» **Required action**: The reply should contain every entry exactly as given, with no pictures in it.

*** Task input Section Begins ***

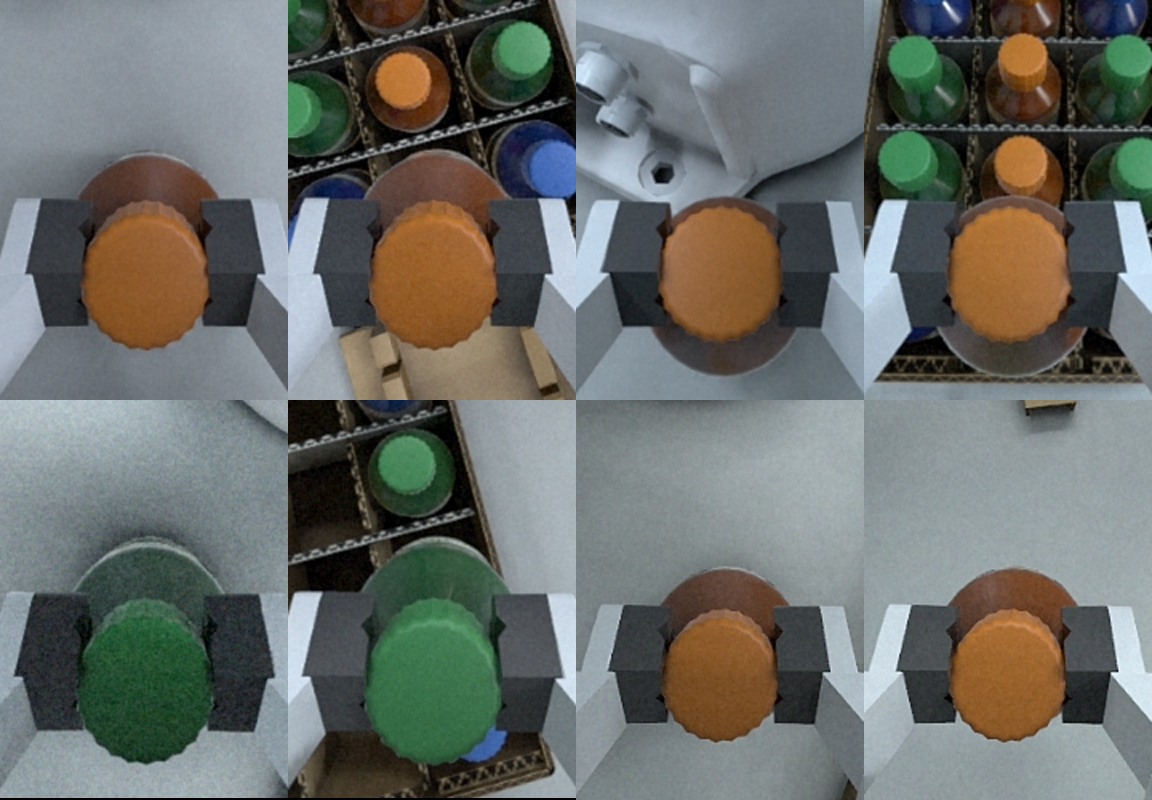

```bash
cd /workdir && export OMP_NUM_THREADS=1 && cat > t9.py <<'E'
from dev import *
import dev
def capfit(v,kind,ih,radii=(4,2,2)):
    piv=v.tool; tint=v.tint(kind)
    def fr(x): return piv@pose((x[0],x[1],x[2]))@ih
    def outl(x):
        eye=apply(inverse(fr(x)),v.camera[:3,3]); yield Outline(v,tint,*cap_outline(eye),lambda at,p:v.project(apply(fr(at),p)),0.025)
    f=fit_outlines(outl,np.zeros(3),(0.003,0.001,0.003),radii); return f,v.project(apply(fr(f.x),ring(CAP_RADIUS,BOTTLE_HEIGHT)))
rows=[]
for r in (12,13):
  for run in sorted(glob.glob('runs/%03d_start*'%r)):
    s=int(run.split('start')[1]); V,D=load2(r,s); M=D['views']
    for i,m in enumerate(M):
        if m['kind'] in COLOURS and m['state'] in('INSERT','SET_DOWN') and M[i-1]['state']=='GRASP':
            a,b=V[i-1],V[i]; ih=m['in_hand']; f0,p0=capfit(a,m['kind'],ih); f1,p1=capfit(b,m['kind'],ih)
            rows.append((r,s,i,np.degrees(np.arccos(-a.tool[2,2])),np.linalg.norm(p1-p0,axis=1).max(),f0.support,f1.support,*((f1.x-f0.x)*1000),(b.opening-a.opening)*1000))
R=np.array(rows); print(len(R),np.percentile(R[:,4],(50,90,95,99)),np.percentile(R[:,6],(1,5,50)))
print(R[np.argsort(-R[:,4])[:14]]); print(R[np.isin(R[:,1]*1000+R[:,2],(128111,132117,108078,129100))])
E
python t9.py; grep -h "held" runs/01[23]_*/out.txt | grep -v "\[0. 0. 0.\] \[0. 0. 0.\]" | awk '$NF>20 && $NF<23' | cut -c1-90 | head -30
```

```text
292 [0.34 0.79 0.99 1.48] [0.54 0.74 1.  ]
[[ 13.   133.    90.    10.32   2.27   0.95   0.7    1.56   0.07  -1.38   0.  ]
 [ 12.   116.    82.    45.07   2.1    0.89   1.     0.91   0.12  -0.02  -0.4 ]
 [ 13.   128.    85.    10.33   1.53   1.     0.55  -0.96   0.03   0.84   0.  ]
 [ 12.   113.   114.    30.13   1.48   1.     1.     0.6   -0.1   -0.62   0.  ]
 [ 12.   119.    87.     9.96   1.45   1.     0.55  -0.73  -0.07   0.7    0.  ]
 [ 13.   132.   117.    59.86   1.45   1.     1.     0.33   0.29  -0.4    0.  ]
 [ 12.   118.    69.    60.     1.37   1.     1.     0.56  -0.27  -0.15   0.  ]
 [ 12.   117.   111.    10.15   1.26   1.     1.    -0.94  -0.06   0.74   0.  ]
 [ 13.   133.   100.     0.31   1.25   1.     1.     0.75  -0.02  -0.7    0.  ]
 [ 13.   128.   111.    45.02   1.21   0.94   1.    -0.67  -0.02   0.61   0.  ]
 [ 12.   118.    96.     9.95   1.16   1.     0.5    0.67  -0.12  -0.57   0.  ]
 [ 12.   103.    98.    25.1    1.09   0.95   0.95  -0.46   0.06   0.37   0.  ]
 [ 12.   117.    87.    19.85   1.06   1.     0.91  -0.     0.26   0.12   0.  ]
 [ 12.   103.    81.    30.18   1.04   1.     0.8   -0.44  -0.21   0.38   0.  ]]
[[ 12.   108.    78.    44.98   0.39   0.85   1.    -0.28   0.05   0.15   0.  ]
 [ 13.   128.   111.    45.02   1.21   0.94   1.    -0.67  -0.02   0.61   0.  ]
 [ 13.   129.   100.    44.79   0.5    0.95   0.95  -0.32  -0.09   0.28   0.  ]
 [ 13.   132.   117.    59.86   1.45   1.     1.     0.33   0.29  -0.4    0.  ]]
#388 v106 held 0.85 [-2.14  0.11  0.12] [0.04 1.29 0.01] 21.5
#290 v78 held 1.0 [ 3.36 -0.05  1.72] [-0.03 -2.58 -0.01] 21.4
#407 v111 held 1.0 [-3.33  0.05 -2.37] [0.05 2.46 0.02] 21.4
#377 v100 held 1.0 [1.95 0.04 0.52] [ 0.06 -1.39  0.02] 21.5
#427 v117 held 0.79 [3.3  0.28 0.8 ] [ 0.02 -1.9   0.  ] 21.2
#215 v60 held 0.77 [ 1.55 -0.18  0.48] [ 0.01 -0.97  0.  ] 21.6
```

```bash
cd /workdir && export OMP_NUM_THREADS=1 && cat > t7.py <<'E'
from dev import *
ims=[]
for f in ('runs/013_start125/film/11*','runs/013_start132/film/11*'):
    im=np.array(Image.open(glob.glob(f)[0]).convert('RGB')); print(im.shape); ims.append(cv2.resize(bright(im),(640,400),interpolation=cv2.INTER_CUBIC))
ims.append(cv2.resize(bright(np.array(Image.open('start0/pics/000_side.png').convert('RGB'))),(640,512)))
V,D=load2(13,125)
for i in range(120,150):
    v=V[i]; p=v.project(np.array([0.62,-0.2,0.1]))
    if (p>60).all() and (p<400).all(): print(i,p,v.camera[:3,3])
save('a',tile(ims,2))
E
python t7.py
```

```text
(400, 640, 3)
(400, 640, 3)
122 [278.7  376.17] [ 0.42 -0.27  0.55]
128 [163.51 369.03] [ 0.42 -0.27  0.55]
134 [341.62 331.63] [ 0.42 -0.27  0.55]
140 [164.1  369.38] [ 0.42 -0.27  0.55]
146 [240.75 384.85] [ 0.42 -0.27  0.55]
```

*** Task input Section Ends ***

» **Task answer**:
```bash
cd /workdir && export OMP_NUM_THREADS=1 && cat > t9.py <<'E'
from dev import *
import dev
def capfit(v,kind,ih,radii=(4,2,2)):
    piv=v.tool; tint=v.tint(kind)
    def fr(x): return piv@pose((x[0],x[1],x[2]))@ih
    def outl(x):
        eye=apply(inverse(fr(x)),v.camera[:3,3]); yield Outline(v,tint,*cap_outline(eye),lambda at,p:v.project(apply(fr(at),p)),0.025)
    f=fit_outlines(outl,np.zeros(3),(0.003,0.001,0.003),radii); return f,v.project(apply(fr(f.x),ring(CAP_RADIUS,BOTTLE_HEIGHT)))
rows=[]
for r in (12,13):
  for run in sorted(glob.glob('runs/%03d_start*'%r)):
    s=int(run.split('start')[1]); V,D=load2(r,s); M=D['views']
    for i,m in enumerate(M):
        if m['kind'] in COLOURS and m['state'] in('INSERT','SET_DOWN') and M[i-1]['state']=='GRASP':
            a,b=V[i-1],V[i]; ih=m['in_hand']; f0,p0=capfit(a,m['kind'],ih); f1,p1=capfit(b,m['kind'],ih)
            rows.append((r,s,i,np.degrees(np.arccos(-a.tool[2,2])),np.linalg.norm(p1-p0,axis=1).max(),f0.support,f1.support,*((f1.x-f0.x)*1000),(b.opening-a.opening)*1000))
R=np.array(rows); print(len(R),np.percentile(R[:,4],(50,90,95,99)),np.percentile(R[:,6],(1,5,50)))
print(R[np.argsort(-R[:,4])[:14]]); print(R[np.isin(R[:,1]*1000+R[:,2],(128111,132117,108078,129100))])
E
python t9.py; grep -h "held" runs/01[23]_*/out.txt | grep -v "\[0. 0. 0.\] \[0. 0. 0.\]" | awk '$NF>20 && $NF<23' | cut -c1-90 | head -30
```

```text
292 [0.34 0.79 0.99 1.48] [0.54 0.74 1.  ]
[[ 13.   133.    90.    10.32   2.27   0.95   0.7    1.56   0.07  -1.38   0.  ]
 [ 12.   116.    82.    45.07   2.1    0.89   1.     0.91   0.12  -0.02  -0.4 ]
 [ 13.   128.    85.    10.33   1.53   1.     0.55  -0.96   0.03   0.84   0.  ]
 [ 12.   113.   114.    30.13   1.48   1.     1.     0.6   -0.1   -0.62   0.  ]
 [ 12.   119.    87.     9.96   1.45   1.     0.55  -0.73  -0.07   0.7    0.  ]
 [ 13.   132.   117.    59.86   1.45   1.     1.     0.33   0.29  -0.4    0.  ]
 [ 12.   118.    69.    60.     1.37   1.     1.     0.56  -0.27  -0.15   0.  ]
 [ 12.   117.   111.    10.15   1.26   1.     1.    -0.94  -0.06   0.74   0.  ]
 [ 13.   133.   100.     0.31   1.25   1.     1.     0.75  -0.02  -0.7    0.  ]
 [ 13.   128.   111.    45.02   1.21   0.94   1.    -0.67  -0.02   0.61   0.  ]
 [ 12.   118.    96.     9.95   1.16   1.     0.5    0.67  -0.12  -0.57   0.  ]
 [ 12.   103.    98.    25.1    1.09   0.95   0.95  -0.46   0.06   0.37   0.  ]
 [ 12.   117.    87.    19.85   1.06   1.     0.91  -0.     0.26   0.12   0.  ]
 [ 12.   103.    81.    30.18   1.04   1.     0.8   -0.44  -0.21   0.38   0.  ]]
[[ 12.   108.    78.    44.98   0.39   0.85   1.    -0.28   0.05   0.15   0.  ]
 [ 13.   128.   111.    45.02   1.21   0.94   1.    -0.67  -0.02   0.61   0.  ]
 [ 13.   129.   100.    44.79   0.5    0.95   0.95  -0.32  -0.09   0.28   0.  ]
 [ 13.   132.   117.    59.86   1.45   1.     1.     0.33   0.29  -0.4    0.  ]]
#388 v106 held 0.85 [-2.14  0.11  0.12] [0.04 1.29 0.01] 21.5
#290 v78 held 1.0 [ 3.36 -0.05  1.72] [-0.03 -2.58 -0.01] 21.4
#407 v111 held 1.0 [-3.33  0.05 -2.37] [0.05 2.46 0.02] 21.4
#377 v100 held 1.0 [1.95 0.04 0.52] [ 0.06 -1.39  0.02] 21.5
#427 v117 held 0.79 [3.3  0.28 0.8 ] [ 0.02 -1.9   0.  ] 21.2
#215 v60 held 0.77 [ 1.55 -0.18  0.48] [ 0.01 -0.97  0.  ] 21.6
```

```bash
cd /workdir && export OMP_NUM_THREADS=1 && cat > t7.py <<'E'
from dev import *
ims=[]
for f in ('runs/013_start125/film/11*','runs/013_start132/film/11*'):
    im=np.array(Image.open(glob.glob(f)[0]).convert('RGB')); print(im.shape); ims.append(cv2.resize(bright(im),(640,400),interpolation=cv2.INTER_CUBIC))
ims.append(cv2.resize(bright(np.array(Image.open('start0/pics/000_side.png').convert('RGB'))),(640,512)))
V,D=load2(13,125)
for i in range(120,150):
    v=V[i]; p=v.project(np.array([0.62,-0.2,0.1]))
    if (p>60).all() and (p<400).all(): print(i,p,v.camera[:3,3])
save('a',tile(ims,2))
E
python t7.py
```

```text
(400, 640, 3)
(400, 640, 3)
122 [278.7  376.17] [ 0.42 -0.27  0.55]
128 [163.51 369.03] [ 0.42 -0.27  0.55]
134 [341.62 331.63] [ 0.42 -0.27  0.55]
140 [164.1  369.38] [ 0.42 -0.27  0.55]
146 [240.75 384.85] [ 0.42 -0.27  0.55]
```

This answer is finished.